De Contis Werke zeugen von einer großen Vorliebe für Porträts von wichtigen Persönlichkeiten im politischen Leben der Lombardei und in geringerem Maße von einem Interesse an kirchlichen Bildern, wie zum Beispiel eine Reihe Madonna mit Kind und Die Engel und Seelen im Fegefeuer. Auch merkwürdig sind die Verkündigung für den Rusca-Altar in der Wallfahrtskirche Madonna del Sasso oberhalb von Locarno (ca. 1502) und die Madonna mit dem Kind und dem Johannesknäblein, ausgeführt in Mailand (heute bewahrt in der Accademia di Belle Arti di Brera).

In der Kunstkritik seiner Zeit wird De Conti vor allem für seine Profilansichten gelobt und ist ein Markenzeichen mit dem er sich von den Malern im Leonardo da Vinci Stil abhob. Die Profilansicht war eigentlich eine der Flachrelief Portraitplastik vorbehaltene Darstellungsart, wie für Münzen und Portraitplaketten. Diese Hinwendung zur Plastik rührte aus dem Zeitgeist des ausgehenden 15. Jahrhunderts in Mailand. "Die großen Bauten des Mailänder Domes und der Certosa di Pavia haben in der zweiten Hälfte des 15. Jahrhunderts vornehmlich der Skulptur einen großen Aufschwung gegeben und die Malerei dabei etwas in den Hintergrund gedrängt, weil unter der Regierung des Filippo Maria Visconti (1405–1447) nur noch wenige namhafte Maler gefördert worden."[2] Münz schreibt in den Betrachtungen über Zeitgenossen da Vincis de Contis Stil als: trocken-präzise, eher dem Stichel als dem Pinsel entsprungen.[3] Zu den bekanntesten Porträts De Conti gehört das Porträt von Ambrogio da Fossano (1501); der Porträt des Catellano Trivulzio (1505); der Porträt von Charles d’Amboise enthalten in der Pinacoteca di Varallo seit 1500.
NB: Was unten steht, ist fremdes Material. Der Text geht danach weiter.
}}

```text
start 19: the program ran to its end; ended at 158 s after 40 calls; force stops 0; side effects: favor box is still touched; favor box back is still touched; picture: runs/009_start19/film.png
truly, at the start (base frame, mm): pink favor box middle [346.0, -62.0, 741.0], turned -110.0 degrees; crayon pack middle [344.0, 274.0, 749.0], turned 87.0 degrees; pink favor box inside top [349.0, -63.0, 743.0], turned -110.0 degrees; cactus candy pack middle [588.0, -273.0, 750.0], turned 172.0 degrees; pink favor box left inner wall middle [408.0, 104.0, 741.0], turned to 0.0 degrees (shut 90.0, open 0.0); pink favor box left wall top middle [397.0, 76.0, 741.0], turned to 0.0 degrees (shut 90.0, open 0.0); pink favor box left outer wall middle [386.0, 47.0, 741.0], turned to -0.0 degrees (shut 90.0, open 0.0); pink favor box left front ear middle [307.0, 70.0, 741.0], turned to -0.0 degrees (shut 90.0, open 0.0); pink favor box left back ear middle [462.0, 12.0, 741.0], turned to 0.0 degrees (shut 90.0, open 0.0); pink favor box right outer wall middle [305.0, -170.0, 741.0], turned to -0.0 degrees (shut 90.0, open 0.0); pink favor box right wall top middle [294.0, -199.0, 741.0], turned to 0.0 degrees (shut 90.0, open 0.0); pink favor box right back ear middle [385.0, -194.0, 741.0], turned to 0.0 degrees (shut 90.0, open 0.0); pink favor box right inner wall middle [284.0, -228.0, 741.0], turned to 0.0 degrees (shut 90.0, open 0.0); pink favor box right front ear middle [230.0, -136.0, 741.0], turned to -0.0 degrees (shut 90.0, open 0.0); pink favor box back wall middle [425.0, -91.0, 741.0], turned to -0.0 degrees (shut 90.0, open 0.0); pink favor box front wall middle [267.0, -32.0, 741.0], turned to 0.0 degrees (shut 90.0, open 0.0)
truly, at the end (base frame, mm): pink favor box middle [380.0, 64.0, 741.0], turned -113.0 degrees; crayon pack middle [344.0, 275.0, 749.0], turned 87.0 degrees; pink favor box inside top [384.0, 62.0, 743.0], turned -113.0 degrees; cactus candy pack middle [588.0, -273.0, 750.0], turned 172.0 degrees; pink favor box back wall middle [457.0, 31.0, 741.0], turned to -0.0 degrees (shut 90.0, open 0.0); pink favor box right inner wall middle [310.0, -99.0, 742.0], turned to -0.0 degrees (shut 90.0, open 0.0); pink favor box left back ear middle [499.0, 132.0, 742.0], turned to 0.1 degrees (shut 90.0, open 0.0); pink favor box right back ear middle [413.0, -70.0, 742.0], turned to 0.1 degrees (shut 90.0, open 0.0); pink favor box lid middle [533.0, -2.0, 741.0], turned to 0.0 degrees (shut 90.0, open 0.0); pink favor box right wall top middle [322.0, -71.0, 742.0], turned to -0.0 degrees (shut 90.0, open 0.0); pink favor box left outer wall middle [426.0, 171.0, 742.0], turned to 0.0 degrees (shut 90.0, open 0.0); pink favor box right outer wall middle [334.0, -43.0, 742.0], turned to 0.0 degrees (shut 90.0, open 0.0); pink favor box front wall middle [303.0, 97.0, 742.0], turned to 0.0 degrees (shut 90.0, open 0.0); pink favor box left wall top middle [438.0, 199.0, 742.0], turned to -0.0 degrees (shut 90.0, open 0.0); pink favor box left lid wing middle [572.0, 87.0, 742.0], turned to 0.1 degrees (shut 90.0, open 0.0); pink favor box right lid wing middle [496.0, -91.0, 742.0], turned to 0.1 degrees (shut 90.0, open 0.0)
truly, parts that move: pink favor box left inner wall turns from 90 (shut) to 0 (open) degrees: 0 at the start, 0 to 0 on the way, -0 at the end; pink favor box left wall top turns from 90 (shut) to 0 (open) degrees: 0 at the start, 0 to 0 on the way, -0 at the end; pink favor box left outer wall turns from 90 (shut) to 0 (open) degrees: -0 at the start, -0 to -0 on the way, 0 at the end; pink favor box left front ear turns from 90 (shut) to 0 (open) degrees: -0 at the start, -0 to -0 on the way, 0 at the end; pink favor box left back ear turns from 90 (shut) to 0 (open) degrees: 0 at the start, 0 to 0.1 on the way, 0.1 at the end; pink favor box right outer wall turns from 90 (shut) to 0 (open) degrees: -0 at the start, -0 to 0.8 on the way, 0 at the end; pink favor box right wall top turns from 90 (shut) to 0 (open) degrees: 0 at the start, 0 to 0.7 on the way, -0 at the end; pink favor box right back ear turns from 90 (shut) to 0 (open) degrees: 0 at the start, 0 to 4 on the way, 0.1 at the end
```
Literatur[Bearbeiten | Quelltext bearbeiten]

  • Maria Teresa Fiorio: Bernardino de’ Conti. In: Historisches Lexikon der Schweiz. 1. April 2004.
  • Maria Teresa Fiorio: Per il ritratto lombardo: Bernardino De Conti. In: Arte Lombarda, 1983.
  • Gottardo Garollo (1907), Ulrico Hoepli, ed. Dizionario biografico universale. Editore Libraio della Real Casa, Mailand. Seite 571.
  • Die Werke italienischer Meister in den Galerien von München, Dresden und Berlin. Ein kritischer Versuch von Ivan Lermolieff. Leipzig 1880 E.A. Seemann.
  • Eugène Müntz: Leonardo da Vinci. Band 1 Parkstone International, New York 2008 Seite 137.
  • Marco Tanzi: Bernardino De Conti. Annuncio della salvazione alle anime del Purgatorio. In: Giovanni Agosti, Jacopo Stoppa, Marco Tanzi, «Il Rinascimento nelle terre ticinesi. Da Bramantino a Bernardino Luini», Officina Libraria, Milano 2010.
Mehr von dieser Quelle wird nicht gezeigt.